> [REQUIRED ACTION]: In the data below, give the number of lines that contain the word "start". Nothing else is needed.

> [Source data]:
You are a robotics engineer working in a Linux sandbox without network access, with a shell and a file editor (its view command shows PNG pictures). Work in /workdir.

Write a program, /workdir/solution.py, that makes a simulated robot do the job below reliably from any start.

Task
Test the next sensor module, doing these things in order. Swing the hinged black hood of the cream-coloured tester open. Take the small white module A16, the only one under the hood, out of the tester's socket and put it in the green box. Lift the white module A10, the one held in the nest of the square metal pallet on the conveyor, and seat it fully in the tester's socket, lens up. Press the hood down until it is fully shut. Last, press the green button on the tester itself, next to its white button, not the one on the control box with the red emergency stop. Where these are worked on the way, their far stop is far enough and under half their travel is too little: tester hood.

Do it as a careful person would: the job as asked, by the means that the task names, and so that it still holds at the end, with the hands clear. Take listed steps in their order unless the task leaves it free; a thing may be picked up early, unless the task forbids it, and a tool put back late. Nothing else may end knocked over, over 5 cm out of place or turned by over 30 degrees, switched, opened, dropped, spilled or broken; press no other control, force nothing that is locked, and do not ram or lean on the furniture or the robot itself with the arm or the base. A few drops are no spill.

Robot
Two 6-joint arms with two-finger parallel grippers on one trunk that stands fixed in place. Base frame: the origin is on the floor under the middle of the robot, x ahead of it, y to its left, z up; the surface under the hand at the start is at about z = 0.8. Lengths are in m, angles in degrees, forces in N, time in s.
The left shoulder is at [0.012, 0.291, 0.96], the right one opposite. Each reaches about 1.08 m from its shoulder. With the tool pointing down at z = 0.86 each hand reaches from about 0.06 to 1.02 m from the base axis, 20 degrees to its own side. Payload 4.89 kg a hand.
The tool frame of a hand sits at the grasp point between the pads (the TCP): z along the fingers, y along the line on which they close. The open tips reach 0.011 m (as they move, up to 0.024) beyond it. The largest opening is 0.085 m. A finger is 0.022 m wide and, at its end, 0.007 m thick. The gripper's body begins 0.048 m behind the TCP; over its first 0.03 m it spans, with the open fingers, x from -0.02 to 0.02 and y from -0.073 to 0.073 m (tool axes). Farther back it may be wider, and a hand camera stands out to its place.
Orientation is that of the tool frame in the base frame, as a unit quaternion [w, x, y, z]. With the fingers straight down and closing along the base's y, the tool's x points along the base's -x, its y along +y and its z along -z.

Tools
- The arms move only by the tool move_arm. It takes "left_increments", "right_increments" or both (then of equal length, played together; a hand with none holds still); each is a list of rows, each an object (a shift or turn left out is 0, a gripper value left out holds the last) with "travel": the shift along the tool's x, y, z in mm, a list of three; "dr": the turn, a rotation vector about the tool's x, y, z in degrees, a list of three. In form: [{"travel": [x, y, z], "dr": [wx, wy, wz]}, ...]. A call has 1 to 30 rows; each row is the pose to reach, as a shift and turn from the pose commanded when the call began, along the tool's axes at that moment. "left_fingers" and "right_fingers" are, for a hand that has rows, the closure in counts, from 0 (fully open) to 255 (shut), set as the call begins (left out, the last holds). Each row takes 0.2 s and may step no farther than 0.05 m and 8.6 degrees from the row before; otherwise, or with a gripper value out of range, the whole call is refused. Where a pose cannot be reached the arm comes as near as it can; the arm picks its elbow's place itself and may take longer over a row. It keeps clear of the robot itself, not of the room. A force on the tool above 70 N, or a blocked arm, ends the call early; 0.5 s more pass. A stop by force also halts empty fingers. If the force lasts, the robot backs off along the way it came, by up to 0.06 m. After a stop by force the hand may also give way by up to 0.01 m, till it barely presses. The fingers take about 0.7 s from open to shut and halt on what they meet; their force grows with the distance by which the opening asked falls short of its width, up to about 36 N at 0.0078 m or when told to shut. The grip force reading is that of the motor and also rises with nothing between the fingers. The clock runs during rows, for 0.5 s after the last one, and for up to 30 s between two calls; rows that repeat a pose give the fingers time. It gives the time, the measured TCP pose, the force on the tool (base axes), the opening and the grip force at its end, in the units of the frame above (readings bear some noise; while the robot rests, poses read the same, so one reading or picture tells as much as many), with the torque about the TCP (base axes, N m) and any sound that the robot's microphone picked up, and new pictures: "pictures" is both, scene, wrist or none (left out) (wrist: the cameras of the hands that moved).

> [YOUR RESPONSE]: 2